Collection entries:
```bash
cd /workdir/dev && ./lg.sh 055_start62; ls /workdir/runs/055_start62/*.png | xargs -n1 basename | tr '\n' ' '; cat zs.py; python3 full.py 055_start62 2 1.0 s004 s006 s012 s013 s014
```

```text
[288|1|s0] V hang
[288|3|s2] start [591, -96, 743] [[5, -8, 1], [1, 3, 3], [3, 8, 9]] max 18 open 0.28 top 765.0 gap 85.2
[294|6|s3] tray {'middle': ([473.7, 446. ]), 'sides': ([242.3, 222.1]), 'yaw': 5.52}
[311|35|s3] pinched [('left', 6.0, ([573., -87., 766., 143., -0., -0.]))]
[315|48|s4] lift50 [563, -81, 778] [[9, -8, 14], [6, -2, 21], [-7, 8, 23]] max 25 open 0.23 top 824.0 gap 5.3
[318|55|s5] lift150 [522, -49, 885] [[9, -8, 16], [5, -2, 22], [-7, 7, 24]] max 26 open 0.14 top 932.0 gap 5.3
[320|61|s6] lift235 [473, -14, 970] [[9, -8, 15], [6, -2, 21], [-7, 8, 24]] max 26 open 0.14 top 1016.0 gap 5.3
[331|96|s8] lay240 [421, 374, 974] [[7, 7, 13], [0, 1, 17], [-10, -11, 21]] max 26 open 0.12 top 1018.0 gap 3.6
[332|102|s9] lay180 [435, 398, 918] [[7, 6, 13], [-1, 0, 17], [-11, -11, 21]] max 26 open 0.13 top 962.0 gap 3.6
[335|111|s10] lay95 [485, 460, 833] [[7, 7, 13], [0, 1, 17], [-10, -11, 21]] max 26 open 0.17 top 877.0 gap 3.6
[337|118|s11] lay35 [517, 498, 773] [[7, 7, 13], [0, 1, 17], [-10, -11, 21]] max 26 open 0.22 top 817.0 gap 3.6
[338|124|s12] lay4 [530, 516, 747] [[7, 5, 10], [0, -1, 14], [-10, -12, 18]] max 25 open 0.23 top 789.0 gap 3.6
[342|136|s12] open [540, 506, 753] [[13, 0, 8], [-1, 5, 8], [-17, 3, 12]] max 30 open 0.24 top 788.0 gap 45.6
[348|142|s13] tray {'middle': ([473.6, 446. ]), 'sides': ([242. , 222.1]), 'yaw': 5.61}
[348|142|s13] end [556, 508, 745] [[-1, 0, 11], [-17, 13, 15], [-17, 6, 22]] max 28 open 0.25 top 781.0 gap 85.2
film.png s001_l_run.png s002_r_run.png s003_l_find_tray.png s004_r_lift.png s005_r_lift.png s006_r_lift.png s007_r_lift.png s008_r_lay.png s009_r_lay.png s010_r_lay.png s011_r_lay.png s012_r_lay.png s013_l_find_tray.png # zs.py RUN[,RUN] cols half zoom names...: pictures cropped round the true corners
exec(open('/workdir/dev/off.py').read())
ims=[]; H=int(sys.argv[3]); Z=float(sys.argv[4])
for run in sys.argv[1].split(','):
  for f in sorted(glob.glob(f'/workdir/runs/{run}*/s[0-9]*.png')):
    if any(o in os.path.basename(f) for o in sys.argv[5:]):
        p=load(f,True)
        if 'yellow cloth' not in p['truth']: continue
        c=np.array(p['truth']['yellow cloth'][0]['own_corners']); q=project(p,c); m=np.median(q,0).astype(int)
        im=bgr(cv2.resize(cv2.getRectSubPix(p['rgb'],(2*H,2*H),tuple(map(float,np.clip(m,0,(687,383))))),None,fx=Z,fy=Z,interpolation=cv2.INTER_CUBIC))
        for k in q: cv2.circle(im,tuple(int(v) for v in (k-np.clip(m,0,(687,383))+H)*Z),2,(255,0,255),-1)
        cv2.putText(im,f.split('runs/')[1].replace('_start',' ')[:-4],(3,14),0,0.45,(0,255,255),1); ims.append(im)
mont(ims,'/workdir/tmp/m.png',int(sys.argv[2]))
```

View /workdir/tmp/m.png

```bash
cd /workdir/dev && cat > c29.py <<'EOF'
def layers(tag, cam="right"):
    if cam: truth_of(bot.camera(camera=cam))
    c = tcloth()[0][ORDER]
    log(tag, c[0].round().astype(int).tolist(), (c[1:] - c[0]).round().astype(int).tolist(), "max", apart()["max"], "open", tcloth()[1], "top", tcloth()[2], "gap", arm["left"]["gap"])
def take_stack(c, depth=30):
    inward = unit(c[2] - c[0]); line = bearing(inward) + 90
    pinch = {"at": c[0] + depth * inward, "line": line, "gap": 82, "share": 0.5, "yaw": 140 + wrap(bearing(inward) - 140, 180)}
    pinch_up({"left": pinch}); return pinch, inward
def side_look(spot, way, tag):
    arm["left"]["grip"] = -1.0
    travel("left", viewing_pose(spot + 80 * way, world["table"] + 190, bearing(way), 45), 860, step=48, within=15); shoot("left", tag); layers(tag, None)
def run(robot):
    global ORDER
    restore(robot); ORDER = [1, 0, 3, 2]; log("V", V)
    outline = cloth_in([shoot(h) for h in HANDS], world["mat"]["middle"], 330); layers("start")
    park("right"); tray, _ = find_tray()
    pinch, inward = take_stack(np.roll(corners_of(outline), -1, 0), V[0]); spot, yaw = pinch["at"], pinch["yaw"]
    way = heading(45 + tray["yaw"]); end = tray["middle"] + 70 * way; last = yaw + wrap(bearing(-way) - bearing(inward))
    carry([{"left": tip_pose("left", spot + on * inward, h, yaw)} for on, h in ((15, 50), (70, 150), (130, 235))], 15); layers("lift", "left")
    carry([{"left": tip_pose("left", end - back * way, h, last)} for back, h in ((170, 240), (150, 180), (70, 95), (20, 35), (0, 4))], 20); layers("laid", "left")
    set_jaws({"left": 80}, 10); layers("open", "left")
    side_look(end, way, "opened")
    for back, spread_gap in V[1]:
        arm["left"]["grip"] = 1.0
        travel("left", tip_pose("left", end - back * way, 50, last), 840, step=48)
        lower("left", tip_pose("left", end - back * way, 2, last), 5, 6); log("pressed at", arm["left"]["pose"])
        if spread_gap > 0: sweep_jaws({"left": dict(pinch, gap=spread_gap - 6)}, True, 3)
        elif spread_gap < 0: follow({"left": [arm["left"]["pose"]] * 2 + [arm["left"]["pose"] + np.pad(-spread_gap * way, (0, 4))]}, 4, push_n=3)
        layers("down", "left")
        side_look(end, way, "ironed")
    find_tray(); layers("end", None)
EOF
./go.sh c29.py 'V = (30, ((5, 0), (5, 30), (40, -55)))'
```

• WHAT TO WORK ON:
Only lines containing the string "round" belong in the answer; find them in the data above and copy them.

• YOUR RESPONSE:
film.png s001_l_run.png s002_r_run.png s003_l_find_tray.png s004_r_lift.png s005_r_lift.png s006_r_lift.png s007_r_lift.png s008_r_lay.png s009_r_lay.png s010_r_lay.png s011_r_lay.png s012_r_lay.png s013_l_find_tray.png # zs.py RUN[,RUN] cols half zoom names...: pictures cropped round the true corners
    log(tag, c[0].round().astype(int).tolist(), (c[1:] - c[0]).round().astype(int).tolist(), "max", apart()["max"], "open", tcloth()[1], "top", tcloth()[2], "gap", arm["left"]["gap"])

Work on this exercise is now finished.